Keeping Up (Pagan) Appearances

My pagan home is a place called The Cauldron.  If you’ve not checked it out, you really should. (shameless plug)

The Cauldron (or TC, as we call it) is a perfect fit for me, being focused on discussion and debate rather than the spouting of fluffiness that “everybody knows”.  There’s a freedom there to ask questions that might not be accepted in other online fora.  Then again, this freedom is exactly what causes some people to decide, after a day or two, that the community is not for them.

You see, the TC community isn’t big on accepting things without question – as a whole, it believes that questioning leads to further knowledge.  Outward appearances aren’t taken at face value, especially when someone claiming to be a high priestess in an initiatory religious witchcraft tradition then posts questions about how to meditate.

(The above is just an example.  No forum members were intentionally harmed in the writing of this post.)

I’m honestly not sure why people pretend to be things they’re not when doing so pretty much leads to stagnating.  I understand how hard it can be to try to fit in to a group of people (I’ve social anxiety myself, so I really know!), but fitting in as a facsimile of yourself only leads to duplicity and lying to maintain your position.

There’s no need to pretend to be experienced in channeling when you don’t really know what it is.  There’s no need to toot your own horn about your tarot skills when the only readings you’ve done are for yourself…and you got your first deck two weeks ago.  There’s no need to pretend to be able to control the weather when your area is experiencing the worst drought since the 1800s.

Now, no one’s perfect.  We’ve all padded our figurative resumes from time to time – and some of us have done it for no other reason than to be viewed in a certain light by others.  But, pretending experience when you’re really craving to learn about the subject at hand is just silly.  With this in mind, then, I offer the following advice:

(1) Don’t be afraid to ask questions.  If the responses you get questions rather than answers, think about what they say.  Answer them to the best of your ability, and then see how your answers affect the questions you asked in the first place.  Make adjustments as needed; even if you get some snark, it can be helpful.

(2) Don’t be afraid to admit you don’t know something.  There’s nothing wrong with knowledge gaps and the admission usually leads to useful information.

(3) Open yourself up to learn one new thing per day and remember: the day you stop learning is the day you die.


2 responses to “Keeping Up (Pagan) Appearances

  1. I think you’re spot on about TC. Though it is debate and discussion, there is also help if a body asks for it.

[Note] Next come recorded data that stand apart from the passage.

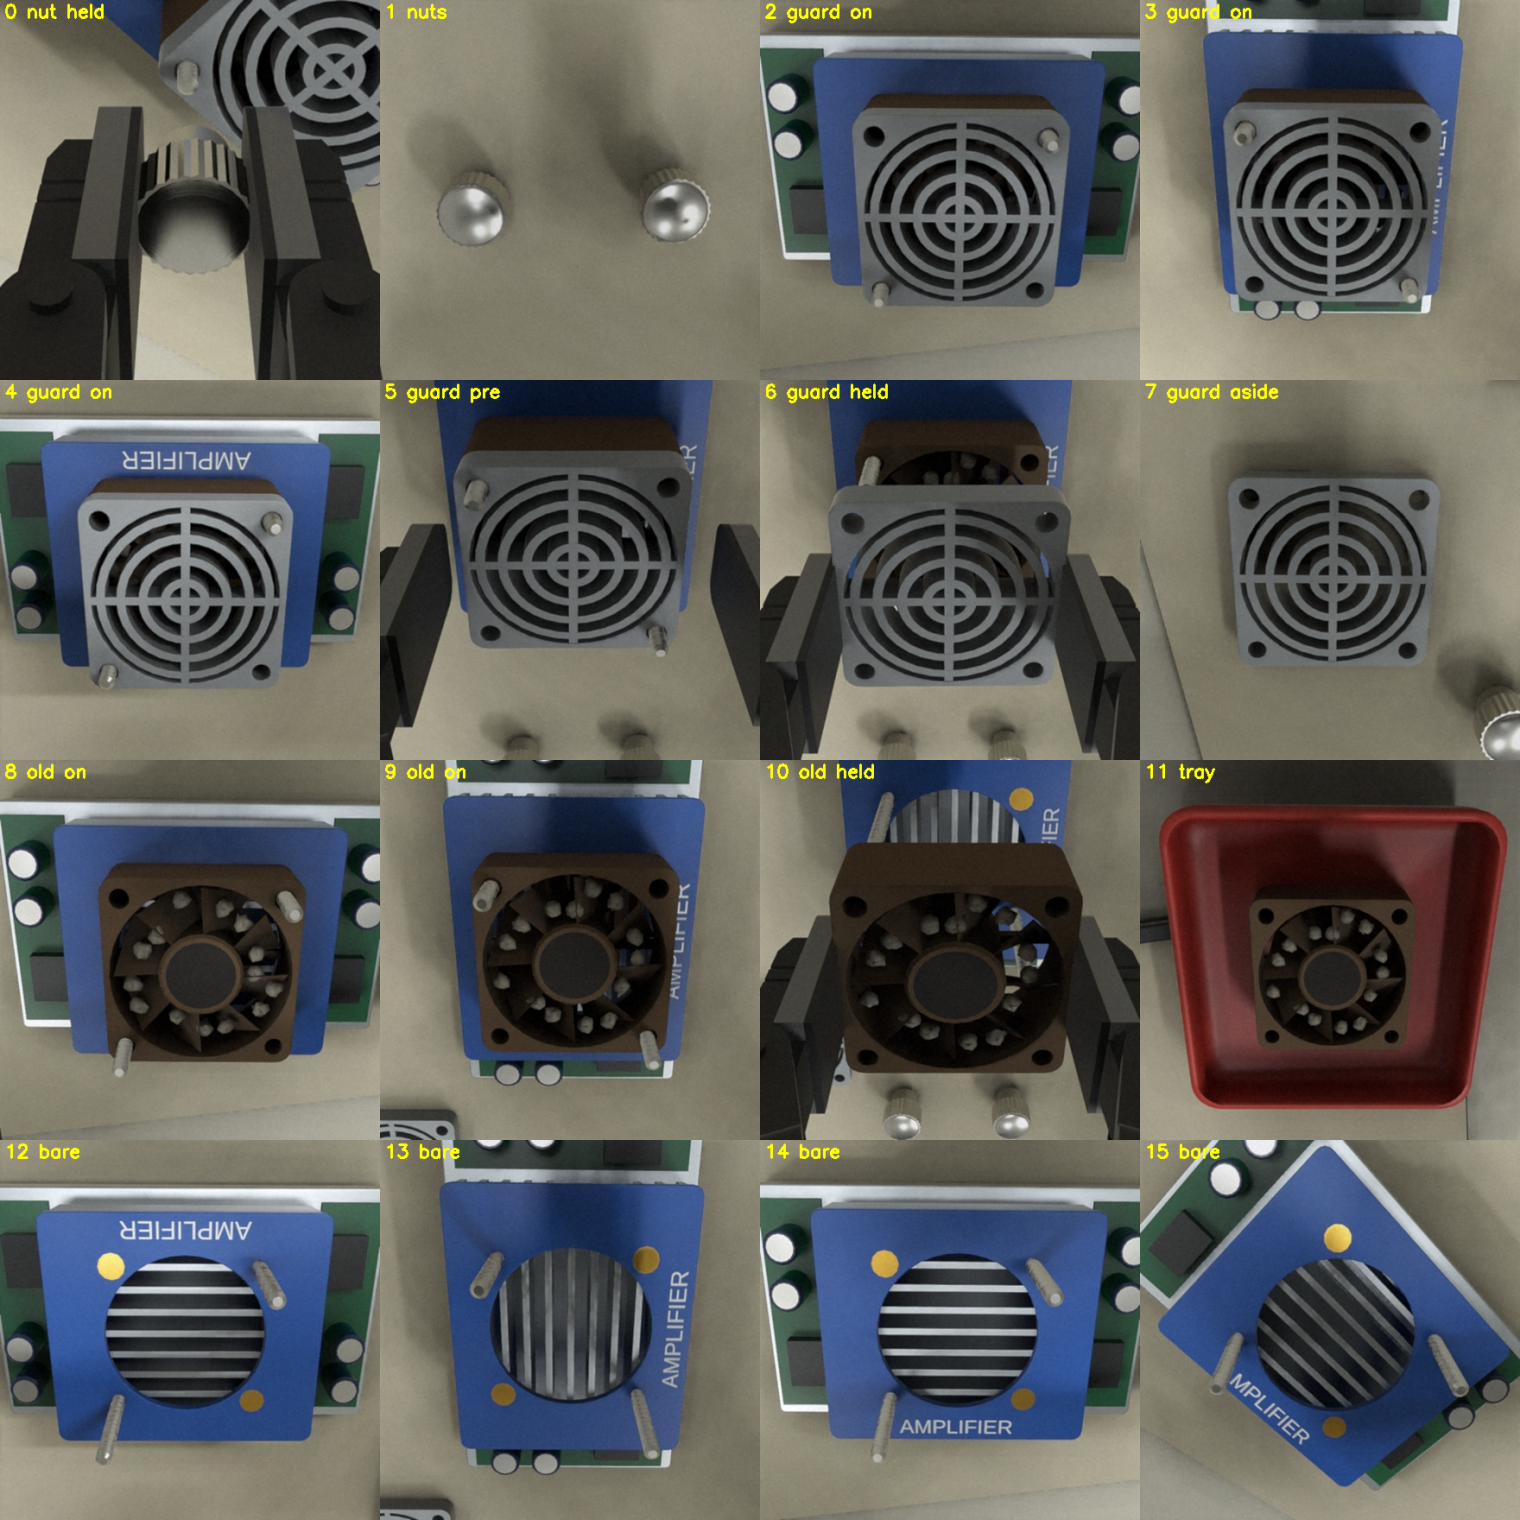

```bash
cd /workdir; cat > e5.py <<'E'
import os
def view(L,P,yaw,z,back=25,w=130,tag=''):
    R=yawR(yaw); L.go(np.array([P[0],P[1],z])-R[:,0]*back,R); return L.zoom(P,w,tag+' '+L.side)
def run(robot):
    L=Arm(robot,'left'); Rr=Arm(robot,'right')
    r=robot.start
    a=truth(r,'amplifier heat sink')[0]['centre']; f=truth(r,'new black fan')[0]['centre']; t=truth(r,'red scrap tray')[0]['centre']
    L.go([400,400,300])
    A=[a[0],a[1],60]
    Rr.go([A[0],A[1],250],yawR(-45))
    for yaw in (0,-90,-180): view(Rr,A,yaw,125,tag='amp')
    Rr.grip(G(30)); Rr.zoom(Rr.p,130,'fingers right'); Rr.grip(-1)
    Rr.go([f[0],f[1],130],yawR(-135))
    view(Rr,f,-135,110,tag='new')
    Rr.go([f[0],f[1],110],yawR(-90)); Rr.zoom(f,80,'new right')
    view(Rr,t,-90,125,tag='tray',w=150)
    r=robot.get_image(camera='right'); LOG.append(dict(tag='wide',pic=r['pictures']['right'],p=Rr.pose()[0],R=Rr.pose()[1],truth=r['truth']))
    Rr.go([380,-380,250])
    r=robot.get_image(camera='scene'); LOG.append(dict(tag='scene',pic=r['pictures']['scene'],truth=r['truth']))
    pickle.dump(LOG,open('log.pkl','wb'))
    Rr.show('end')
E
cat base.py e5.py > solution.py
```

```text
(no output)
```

I’ve learned much there and have a stack of reading I am amped about that has pretty much exclusively been suggested there or written by people who frequent TC.

    Another wonderful thing about the place IME is how hard the staff and active members try to be as inclusive as possible to people of all faiths even the undecided.

    I have been told and I do believe it is true that TC is a unique forum in terms of how people conduct themselves. I only lurked a bit around the web when I was searching for a place to learn and never really ran into the kind of whacky shenanigans I have since seen elsewhere.

    What struck me about TC then was the sheer depth and diversity of knowledge and willingness to share that just was not present elsewhere. I think that is one aspect of the place that may be intimidating to people, but I love it. What better way to learn than by reading from and interacting with people who have willingly and with gusto, done their homework and often the homework of scads of others? People from one path will take the effort to write long information packed posts to help a person of a different path. It’s a gem on the net.